В другой статье Ткачёв дает ответ: «Итак, отношение революционного меньшинства к народу и участие последнего в революции может быть определено следующим образом: революционное меньшинство, освободив народ из-под ига гнетущего его страха и ужаса перед властью предержащею, открывает ему возможность проявить свою разрушительно-революционную силу… Затем, пользуясь своею силою и своим авторитетом, оно вносит новые прогрессивно-коммунистические элементы в условия народной жизни… Революционная роль народа кончается с той минуты, когда он разрушит непосредственно гнетущие его учреждения, уничтожит своих непосредственных тиранов-эксплуататоров» [448].

На практике эта линия означала организацию заговора и объявление войны существующей власти путем террора против ее представителей. В теории же неизбежным был волюнтаризм и утопизм, исчерпывающе выраженный самим Ткачёвым. Говоря о крестьянских восстаниях XVI века, он утверждал, что «стремления крестьян не только в XVI веке, но и в VI были своевременны и ничуть не утопичны» [449], потому что законам истории подчиняется только буржуазия, крестьянство же может их изменить.

Это был тупик. И практика, и теория народовольцев свидетельствуют о бесперспективности их идейных установок.

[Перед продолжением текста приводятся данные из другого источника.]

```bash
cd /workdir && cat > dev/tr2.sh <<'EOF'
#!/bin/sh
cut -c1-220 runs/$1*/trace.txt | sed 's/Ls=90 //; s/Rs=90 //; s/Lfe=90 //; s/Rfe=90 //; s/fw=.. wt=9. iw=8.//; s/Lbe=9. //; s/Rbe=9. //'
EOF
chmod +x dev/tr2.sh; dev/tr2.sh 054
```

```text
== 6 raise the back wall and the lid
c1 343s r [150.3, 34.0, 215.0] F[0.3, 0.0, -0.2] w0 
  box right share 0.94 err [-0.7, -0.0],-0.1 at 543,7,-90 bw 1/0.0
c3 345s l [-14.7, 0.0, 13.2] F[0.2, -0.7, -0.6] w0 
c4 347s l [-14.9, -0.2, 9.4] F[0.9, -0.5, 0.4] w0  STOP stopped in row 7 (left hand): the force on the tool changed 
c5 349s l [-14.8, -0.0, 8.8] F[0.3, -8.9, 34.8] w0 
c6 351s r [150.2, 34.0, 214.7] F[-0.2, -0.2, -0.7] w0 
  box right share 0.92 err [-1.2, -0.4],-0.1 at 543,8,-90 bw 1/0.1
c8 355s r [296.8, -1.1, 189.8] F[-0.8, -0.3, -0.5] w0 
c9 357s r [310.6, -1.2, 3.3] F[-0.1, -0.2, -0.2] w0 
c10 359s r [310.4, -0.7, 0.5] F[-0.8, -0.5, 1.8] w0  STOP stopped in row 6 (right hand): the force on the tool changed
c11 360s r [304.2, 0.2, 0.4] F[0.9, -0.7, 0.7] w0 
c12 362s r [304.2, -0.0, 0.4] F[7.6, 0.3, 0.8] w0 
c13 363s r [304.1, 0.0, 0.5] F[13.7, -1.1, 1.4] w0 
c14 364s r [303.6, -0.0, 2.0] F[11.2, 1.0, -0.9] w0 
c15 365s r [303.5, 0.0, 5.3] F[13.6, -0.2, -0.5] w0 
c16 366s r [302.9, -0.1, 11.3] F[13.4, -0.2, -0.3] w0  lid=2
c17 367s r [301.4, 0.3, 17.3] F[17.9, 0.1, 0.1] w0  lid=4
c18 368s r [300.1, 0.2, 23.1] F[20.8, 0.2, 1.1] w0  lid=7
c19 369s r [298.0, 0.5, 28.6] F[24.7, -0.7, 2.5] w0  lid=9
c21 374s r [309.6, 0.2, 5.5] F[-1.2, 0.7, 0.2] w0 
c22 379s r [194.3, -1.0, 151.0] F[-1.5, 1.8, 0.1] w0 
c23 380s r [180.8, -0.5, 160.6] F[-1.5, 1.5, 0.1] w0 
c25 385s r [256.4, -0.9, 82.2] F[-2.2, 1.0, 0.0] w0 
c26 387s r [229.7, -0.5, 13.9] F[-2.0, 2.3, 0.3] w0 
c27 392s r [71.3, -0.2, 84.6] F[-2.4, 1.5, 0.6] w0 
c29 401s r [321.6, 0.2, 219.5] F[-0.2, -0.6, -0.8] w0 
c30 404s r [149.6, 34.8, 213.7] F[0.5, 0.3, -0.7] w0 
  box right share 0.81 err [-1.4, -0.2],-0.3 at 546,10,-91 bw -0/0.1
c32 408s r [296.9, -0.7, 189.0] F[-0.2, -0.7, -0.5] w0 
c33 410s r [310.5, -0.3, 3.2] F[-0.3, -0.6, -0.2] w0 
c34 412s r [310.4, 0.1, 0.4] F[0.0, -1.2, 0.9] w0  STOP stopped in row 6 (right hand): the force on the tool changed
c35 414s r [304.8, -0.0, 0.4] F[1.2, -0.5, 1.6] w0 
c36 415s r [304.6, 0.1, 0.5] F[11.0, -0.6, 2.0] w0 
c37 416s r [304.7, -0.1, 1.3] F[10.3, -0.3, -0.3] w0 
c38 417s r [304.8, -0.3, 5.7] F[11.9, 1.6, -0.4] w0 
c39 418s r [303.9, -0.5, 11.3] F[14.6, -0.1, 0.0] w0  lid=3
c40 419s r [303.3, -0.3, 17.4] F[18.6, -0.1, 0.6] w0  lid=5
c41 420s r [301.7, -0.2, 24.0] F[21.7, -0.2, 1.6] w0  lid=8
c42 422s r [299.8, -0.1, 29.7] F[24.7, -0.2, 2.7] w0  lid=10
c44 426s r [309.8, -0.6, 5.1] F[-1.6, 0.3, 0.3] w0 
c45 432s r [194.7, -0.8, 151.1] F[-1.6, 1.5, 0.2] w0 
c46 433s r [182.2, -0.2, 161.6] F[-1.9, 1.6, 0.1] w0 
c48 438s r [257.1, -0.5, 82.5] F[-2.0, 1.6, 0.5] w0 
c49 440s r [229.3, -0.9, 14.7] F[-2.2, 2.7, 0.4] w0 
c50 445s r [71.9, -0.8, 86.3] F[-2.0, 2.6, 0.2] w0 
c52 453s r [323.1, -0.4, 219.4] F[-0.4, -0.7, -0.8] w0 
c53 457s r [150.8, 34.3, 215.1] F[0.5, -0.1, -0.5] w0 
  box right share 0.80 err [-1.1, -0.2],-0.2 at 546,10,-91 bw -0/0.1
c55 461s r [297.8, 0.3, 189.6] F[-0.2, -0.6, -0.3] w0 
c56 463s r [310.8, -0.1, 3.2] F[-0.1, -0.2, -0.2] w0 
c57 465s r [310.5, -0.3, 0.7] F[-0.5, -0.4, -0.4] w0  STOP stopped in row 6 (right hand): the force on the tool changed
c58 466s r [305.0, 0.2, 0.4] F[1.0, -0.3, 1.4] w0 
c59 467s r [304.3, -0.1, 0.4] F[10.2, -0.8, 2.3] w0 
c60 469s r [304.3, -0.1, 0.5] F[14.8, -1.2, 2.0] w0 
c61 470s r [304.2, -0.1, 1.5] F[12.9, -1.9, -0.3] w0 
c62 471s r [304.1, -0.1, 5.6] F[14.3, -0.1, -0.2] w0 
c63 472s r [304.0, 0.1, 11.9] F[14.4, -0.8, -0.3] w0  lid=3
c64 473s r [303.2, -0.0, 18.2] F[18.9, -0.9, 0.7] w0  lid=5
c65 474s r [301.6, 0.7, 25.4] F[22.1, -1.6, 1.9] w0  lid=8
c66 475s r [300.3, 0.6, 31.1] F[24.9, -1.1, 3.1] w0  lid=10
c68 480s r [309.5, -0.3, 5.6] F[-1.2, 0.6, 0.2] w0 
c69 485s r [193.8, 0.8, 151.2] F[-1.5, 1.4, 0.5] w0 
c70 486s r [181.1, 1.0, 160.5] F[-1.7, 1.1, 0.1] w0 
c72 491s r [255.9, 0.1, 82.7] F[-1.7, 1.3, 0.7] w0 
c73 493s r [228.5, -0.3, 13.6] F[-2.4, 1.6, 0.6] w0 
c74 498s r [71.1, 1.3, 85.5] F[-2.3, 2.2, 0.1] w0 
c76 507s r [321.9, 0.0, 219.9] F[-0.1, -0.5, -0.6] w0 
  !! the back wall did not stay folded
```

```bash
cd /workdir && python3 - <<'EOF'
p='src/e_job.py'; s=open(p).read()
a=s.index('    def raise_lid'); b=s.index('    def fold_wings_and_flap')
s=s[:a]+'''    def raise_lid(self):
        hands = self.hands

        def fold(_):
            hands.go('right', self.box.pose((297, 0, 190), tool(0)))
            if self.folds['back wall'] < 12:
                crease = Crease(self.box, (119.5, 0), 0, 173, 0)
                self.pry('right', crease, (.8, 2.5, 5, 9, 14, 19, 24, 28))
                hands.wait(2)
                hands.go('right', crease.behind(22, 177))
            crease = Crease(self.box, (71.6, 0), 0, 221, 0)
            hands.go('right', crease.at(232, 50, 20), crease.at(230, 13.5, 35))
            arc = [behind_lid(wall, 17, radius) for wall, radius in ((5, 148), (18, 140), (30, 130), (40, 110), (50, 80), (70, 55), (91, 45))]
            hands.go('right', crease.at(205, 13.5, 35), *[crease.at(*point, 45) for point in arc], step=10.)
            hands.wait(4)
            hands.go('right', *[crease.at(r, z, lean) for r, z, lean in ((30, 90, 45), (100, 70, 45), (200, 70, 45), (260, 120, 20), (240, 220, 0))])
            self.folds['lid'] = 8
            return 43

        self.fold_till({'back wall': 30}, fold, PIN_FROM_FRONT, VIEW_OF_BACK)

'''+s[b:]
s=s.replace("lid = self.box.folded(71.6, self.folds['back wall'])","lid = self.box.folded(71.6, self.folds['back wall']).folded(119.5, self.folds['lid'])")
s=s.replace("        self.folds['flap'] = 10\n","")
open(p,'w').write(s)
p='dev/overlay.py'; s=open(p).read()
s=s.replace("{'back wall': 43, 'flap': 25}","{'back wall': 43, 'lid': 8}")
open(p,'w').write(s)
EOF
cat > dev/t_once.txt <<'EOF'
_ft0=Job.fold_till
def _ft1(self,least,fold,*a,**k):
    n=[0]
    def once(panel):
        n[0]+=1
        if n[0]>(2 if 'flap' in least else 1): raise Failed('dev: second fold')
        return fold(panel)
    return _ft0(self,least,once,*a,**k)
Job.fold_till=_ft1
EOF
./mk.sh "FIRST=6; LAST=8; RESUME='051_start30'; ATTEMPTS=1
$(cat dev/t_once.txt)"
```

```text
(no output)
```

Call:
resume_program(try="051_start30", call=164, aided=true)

«Оставался нерешенным главный вопрос, – пишет Р. Н. Блюм, – как возможно революционизировать народные массы, каков реальный переход от власти революционного меньшинства к власти революционного народа. Такого перехода у народовольцев нет, и им приходилось возлагать утопические надежды на революционные инстинкты “мужика“, на постоянную готовность народа к революции» [450]. «Народная воля», по словам Плеханова, собиралась пожать то, что не сеяла.